Onlookers were spread across the rolling hills of the Lazy Windmill ranch like frolicking puppies, perusing the vendors’ varied wares, sharing local gossip, or admiring Hedley’s marksmanship. Skip paused to let the crowd applaud, then boomed on in his best auctioneer voice. “As you all know, Brooks is South Dakota’s very own mounted shooting champion. Double-barrel shotguns or single-action forty-fives, don’t make no difference, he’s top dog in both. So if you wanna know more about America’s fastest-growing equestrian sport or just to grab an autograph, this is the chance of a lifetime, cuz Brooks and Smokin’ Jet’ll be right over there between the windmill and the—”
“If you ask me, that cowboy’s the one that’s smokin’,” Emily said.
Casie Carmichael turned toward the girl. Regardless of her mocha complexion and wild dreadlocks, it was easy to see that Emily’s face was flushed. But it was anyone’s guess whether that blush was caused by the unseasonable September heat or by her own fired up endocrine system. Emily Kane was eighteen years old and eight-and-a-half months pregnant. Hormones ruled the day.
“Don’t get yourself all excited,” Casie warned.
“Too late.” Emily didn’t bother to shift her attention from the cowboy’s midsection as he rode his prancing roan from the arena. Maybe it was because his belt buckle was as big as a hubcap, or maybe there were other distractions.
“I mean it,” Casie said. “If you deliver that baby in the alfalfa field, I’m taking it out of your wages.”
“You don’t pay me any wages,” Emily reminded her, and shifting her gaze a little higher, smiled at the approaching horseman. Perhaps her protruding belly was hidden behind the glass cooler that dispensed her homemade cider. Perhaps not.
“Drop that child on the Lazy and that unpaid status isn’t going to change any time soon,” Casie said, but Emily just gave her a jaundiced glance.
“Despite the fact that I plan to transcend the pains of labor by focused meditation and mental imaging, I fully intend to take advantage of St. Luke’s übermodern birthing center while doing so.”
Casie glowered at her a second longer, then sighed in relief. “Thank God. I was afraid you were going to go full-bore hippie on me,” she murmured and slipped her attention back to the vendors. While many of the wares were agrarian in nature, there were products of every imaginable sort. Emily herself had planned to sell hot chocolate and scones, but the unexpected heat had convinced her to go with raspberry cider, assorted jams, and picture frames she’d crafted from weathered barn wood. Emily was enviably creative and constantly considering new career opportunities.

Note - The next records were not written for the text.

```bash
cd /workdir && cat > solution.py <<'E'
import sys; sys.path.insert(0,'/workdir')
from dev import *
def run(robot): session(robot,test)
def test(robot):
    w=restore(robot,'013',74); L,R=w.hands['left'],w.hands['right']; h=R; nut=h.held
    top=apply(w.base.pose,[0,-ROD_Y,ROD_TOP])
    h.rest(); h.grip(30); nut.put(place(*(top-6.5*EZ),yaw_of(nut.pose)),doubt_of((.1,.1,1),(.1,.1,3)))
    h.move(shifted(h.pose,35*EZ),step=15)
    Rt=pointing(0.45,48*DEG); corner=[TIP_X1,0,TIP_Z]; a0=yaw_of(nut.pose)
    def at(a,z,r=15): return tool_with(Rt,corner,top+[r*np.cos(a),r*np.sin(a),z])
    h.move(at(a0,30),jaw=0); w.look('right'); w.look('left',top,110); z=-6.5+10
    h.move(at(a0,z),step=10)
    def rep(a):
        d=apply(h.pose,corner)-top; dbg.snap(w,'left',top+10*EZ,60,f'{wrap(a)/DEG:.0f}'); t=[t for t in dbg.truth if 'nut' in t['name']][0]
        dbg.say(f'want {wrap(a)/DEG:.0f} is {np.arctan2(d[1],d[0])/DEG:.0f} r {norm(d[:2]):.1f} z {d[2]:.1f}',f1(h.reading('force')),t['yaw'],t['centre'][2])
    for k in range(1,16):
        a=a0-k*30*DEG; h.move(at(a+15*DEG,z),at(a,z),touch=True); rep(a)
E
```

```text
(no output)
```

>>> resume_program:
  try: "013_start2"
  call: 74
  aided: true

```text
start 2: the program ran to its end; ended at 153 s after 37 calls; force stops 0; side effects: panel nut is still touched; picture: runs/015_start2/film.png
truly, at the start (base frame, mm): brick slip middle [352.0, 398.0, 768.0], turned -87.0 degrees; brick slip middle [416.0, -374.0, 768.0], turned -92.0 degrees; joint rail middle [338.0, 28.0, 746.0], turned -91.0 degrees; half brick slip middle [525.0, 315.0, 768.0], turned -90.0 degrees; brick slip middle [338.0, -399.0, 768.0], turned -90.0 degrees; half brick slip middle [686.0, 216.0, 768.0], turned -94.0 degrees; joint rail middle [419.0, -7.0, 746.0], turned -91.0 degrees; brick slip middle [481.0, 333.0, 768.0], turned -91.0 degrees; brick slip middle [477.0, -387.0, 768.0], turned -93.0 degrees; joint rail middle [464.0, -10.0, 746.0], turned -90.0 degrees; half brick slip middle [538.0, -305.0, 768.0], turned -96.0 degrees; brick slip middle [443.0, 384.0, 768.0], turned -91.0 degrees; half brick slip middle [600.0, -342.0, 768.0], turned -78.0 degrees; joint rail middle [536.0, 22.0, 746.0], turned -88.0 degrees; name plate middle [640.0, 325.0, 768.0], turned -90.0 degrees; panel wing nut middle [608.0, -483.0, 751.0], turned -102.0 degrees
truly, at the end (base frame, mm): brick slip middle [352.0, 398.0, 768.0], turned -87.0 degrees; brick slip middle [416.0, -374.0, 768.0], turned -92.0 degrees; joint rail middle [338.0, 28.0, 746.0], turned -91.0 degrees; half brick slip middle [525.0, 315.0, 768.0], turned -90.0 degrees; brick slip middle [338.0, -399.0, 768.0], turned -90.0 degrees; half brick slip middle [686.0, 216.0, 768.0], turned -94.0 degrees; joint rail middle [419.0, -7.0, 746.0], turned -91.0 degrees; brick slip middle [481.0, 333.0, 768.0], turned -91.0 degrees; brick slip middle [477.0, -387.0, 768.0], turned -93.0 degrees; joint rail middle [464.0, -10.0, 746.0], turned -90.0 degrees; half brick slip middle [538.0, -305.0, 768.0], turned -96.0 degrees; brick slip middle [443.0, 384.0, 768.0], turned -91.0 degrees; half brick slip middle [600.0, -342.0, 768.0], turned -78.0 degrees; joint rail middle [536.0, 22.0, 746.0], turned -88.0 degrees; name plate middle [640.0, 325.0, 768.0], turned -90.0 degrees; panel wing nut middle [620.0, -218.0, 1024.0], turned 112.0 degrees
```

“Besides, I’d have to be a cretin to pass up the chance to enthrall an illustrious doctor at said birthing center,” she added.
“Really?” Casie kept her tone dry and didn’t comment on the girl’s terminology. Apparently, Emily had read somewhere that using advanced vocabulary while pregnant could increase her unborn’s IQ. She’d rarely uttered a monosyllabic word since.
“Indubitably,” Emily said and offered the approaching cowboy her best come-hither smile.
“Don’t you think you’re going to be kind of busy while in labor?” Casie asked.
The girl shrugged and pressed her knuckles to the small of her back. “I’m sure I’ll have copious hours to seduce a senior citizen during baby massage classes or Kindermusik or something.”
“Kindermusik?”
“Sure. I’ll bet there are scores of doctors with flagging libidos and receding hairlines who’d give their false teeth for a spunky trophy wife with a ready-made family.”
Casie lifted one brow. “Spunky?”
Emily grinned. “Some consider that a euphemism for . . . challenging.”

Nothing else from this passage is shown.